08 de julho de 2026
Regional

Neblina torna estradas da região perigosas

Ricardo Santana
| Tempo de leitura: 3 min

O nevoeiro que cobriu Bauru e região, anteontem, não apenas paralisou as operações no aeroporto da cidade, como também comprometeu a visibilidade nas estradas. O saldo foi pelo menos três acidentes que teriam sido favorecidos pela cerração, segundo avalia o 1º tenente Luiz Carlos Ferreira dos Santos, do Policiamento Rodoviário.

Os acidentes ocorreram na rodovia João Cabral Rennó (SP-225), a Bauru-Ipaussu, trecho de pista simples, que representa um perigo a mais em dia de nevoeiro. Ninguém ficou gravemente ferido, mas um veículo de passeio foi completamente destruído pelas chamas, após se chocar com uma picape.

Para Santos, não é comum a região de Bauru ser afetada por neblina. No entanto, ele reconhece que há pontos específicos nas estradas que podem ocorrer nevoeiro, dependendo das condições climáticas. O traçado da estrada pode oferecer ao motorista a indicação de onde topar com trecho de pouca visibilidade. O sargento do Policiamento Rodoviário frisa as baixadas (declives acentuados) e região de serra (aclives) como propícias para visibilidade ruim.

As rodovias Marechal Rondon (SP-300 ) e Comandante João Ribeiro de Barros (SP-294), a Bauru-Marília, concentram a maior parte de trechos com neblina, três em cada uma das estradas.

Conforme o Policiamento Rodoviário, a Rondon apresenta nevoeiro nas proximidades da entrada de Tibiriça, no córrego Barra Grande, nas imediações do quilômetro 360, entre Bauru e Avaí. Outro ponto com ocorrência de névoa fica na região do Recanto dos Nobres e Lar dos Desamparados, no Km 332. Este dois trechos são de pista dupla, com risco menor em relação ao ponto conhecido como serra de Botucatu. Este local, entre os quilômetros 248 e 251, é de pista simples e desenho bastante sinuoso em aclive, logo após o trecho urbano de Botucatu.

A Bauru-Marília pode ter nevoeiro no Km 359, nas imediações da Associação Atlética Banco do Brasil (AABB) e trevo de Piratininga. Mais à frente, no Km 366, outro ponto merece atenção entre Piratininga e Duartina, onde há declive acentuado e início de pista dupla. Depois, há risco no Km 395, na perigosa serra do Posto Panorama, entre Duartina e Gália.

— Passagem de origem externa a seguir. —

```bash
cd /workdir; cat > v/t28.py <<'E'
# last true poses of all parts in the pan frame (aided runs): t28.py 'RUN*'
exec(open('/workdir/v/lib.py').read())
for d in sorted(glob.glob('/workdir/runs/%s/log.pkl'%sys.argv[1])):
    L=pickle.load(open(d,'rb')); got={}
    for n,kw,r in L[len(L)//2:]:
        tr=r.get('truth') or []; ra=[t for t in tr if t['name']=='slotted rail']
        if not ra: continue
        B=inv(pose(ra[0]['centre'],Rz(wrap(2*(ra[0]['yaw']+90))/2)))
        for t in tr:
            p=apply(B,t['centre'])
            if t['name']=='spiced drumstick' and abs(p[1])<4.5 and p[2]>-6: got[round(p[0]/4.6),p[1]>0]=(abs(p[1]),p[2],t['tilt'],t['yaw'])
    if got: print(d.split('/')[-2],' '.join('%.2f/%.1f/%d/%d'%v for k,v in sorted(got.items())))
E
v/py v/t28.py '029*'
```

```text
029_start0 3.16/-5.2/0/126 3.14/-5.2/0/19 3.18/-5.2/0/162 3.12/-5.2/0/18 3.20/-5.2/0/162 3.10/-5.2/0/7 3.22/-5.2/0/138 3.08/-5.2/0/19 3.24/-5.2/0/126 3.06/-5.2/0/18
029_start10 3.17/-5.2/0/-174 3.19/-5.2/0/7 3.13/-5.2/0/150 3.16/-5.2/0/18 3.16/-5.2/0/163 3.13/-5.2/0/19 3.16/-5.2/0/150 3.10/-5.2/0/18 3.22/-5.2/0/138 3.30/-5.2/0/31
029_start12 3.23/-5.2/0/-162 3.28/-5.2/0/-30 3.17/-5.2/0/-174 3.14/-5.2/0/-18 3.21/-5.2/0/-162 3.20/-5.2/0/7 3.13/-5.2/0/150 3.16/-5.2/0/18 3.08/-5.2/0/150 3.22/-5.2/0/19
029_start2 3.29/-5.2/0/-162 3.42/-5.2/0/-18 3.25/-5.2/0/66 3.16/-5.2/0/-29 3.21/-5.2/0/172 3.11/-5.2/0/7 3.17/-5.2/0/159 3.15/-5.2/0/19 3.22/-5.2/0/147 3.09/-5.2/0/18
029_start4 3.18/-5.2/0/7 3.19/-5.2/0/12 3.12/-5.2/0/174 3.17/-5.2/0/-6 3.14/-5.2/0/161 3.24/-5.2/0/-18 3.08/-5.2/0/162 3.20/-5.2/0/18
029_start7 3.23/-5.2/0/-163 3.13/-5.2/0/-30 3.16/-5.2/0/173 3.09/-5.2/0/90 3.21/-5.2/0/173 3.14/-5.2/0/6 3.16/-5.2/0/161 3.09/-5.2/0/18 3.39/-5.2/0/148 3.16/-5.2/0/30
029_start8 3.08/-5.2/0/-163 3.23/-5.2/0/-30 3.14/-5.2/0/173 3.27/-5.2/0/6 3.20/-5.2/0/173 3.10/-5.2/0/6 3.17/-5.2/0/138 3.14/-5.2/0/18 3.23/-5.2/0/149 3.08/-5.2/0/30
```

A Bauru-Jaú, denominada também como Comandante João Ribeiro de Barros (SP-225), tem um trecho com incidência de cerração entre Bauru e Pederneiras, nas proximidades de Guaianás, no Km 221. A Bauru-Ipaussu possui risco de nevoeiro no Km 348, entre Piratininga e Cabrália Paulista.

A estrada que liga a Rondo à rodovia Castelo Branco (SP-280) é conhecida como Castelinho - João Hipólito Martins, SP-209 - tem ocorrência de névoa em toda a sua extensão, mas é pista dupla, o que acarreta risco moderado. No entanto, o trecho da rodovia na área urbana de Botucatu merece cuidado redobrado do motorista pela presença de fluxo de veículos, pedestres, ciclistas e animais na pista. A Castelo Branco entre os quilômetros 203 e 2007, trecho que liga os municípios de Itatinga e Pardinho, também apresenta neblina em uma longa extensão de pista antes da praça de pedágio.

Entre Iacanga e Ibitinga, no Km 406 da rodovia Cesário José de Castilho (SP-321), há uma área de baixa visibilidade em dias de névoa.